Adnan Halim receives the Villum Young Investigator Award
Associate professor Adnan Halim from Copenhagen Center for Glycomics has received a Villum Young Investigator grant of DKK 10,000,000 for his research project "Exploring a novel type of protein glycosylation on cell-surface adhesion molecules and receptors".
Project description:
Living organisms produce and display sugar molecules on their cell surfaces. Sugars fulfill important biological roles, but the understanding of their precise molecular functions is incomplete. We recently discovered a novel mechanisms in humans that involves attachment of sugar molecules (mannose) to important cell-surface receptors. More specifically, using precise genome editing and advanced mass spectrometry we were able to identify a specific set of genes, which encode enzymes that catalyze the addition of mannose to specific receptors.
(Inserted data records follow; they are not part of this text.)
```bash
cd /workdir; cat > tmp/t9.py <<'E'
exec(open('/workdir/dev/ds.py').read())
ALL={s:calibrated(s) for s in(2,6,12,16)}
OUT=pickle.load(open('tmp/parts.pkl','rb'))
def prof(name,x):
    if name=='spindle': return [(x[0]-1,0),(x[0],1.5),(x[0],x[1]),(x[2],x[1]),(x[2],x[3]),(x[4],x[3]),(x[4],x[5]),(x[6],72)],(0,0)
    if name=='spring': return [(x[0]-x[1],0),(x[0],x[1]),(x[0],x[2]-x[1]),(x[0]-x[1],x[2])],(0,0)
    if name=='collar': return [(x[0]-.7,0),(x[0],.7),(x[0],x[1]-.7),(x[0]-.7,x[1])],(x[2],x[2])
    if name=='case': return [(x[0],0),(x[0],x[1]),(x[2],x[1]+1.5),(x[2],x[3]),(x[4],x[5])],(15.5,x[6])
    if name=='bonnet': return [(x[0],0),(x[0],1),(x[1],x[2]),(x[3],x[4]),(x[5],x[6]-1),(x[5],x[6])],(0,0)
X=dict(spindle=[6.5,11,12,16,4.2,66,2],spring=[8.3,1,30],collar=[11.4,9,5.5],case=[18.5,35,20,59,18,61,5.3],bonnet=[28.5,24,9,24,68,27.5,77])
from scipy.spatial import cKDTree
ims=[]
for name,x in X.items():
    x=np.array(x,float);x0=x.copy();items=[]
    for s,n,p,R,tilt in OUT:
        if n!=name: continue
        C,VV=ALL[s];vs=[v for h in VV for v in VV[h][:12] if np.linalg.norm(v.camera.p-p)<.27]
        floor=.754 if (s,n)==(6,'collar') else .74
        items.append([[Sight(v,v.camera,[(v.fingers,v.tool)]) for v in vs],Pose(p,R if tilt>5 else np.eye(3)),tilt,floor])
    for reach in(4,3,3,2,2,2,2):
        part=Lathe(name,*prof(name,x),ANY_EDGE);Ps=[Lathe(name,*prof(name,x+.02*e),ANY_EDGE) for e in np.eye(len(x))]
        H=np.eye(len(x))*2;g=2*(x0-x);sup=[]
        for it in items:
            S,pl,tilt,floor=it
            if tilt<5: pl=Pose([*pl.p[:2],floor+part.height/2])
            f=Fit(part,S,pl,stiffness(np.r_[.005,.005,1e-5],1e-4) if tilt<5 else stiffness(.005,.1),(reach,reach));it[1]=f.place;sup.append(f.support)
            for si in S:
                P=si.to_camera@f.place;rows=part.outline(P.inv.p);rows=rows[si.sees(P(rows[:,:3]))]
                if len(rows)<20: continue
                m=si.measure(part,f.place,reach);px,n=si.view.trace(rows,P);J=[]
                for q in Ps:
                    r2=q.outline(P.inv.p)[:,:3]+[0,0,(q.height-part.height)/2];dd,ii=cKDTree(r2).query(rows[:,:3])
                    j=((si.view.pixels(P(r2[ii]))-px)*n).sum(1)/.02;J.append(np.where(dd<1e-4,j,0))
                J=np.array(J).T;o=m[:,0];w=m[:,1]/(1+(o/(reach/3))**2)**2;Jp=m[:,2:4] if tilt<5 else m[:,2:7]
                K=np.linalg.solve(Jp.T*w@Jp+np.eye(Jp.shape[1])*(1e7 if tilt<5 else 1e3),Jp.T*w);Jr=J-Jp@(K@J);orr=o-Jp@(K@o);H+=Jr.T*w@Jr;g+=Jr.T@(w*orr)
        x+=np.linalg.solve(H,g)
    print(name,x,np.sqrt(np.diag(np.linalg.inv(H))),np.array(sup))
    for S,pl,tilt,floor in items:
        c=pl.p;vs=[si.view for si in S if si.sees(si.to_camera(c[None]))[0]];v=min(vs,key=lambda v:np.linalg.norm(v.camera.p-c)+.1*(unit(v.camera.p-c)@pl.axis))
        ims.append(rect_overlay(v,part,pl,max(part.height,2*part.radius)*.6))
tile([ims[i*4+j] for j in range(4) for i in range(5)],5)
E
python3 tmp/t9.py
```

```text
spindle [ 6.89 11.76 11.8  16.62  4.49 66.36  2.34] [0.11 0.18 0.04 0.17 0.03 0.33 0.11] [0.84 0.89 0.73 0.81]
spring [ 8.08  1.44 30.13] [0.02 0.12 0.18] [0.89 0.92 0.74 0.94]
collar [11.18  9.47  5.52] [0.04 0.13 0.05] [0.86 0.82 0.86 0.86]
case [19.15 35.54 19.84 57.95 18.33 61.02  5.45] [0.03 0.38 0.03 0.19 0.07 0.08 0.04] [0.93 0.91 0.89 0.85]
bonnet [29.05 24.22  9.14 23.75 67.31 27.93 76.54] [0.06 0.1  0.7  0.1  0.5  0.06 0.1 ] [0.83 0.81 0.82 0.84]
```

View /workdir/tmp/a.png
Defects in these genes (and thus enzymes) are known to cause a wide range of human diseases, such as brain malformations and hearing loss, but the molecular mechanisms was until recently not known. Our discovery now pinpoints these mannose modifications as key constituents of cell-surface receptors, and demonstrates that these mannose sugars fulfil important but poorly understood biological roles in development. With the Villum grant, we will be able to develop new tools and techniques to explore the regulation/dysregulation and functions of these mannose sugars which will help us to improve the understanding of molecular mechanisms in human health and disease.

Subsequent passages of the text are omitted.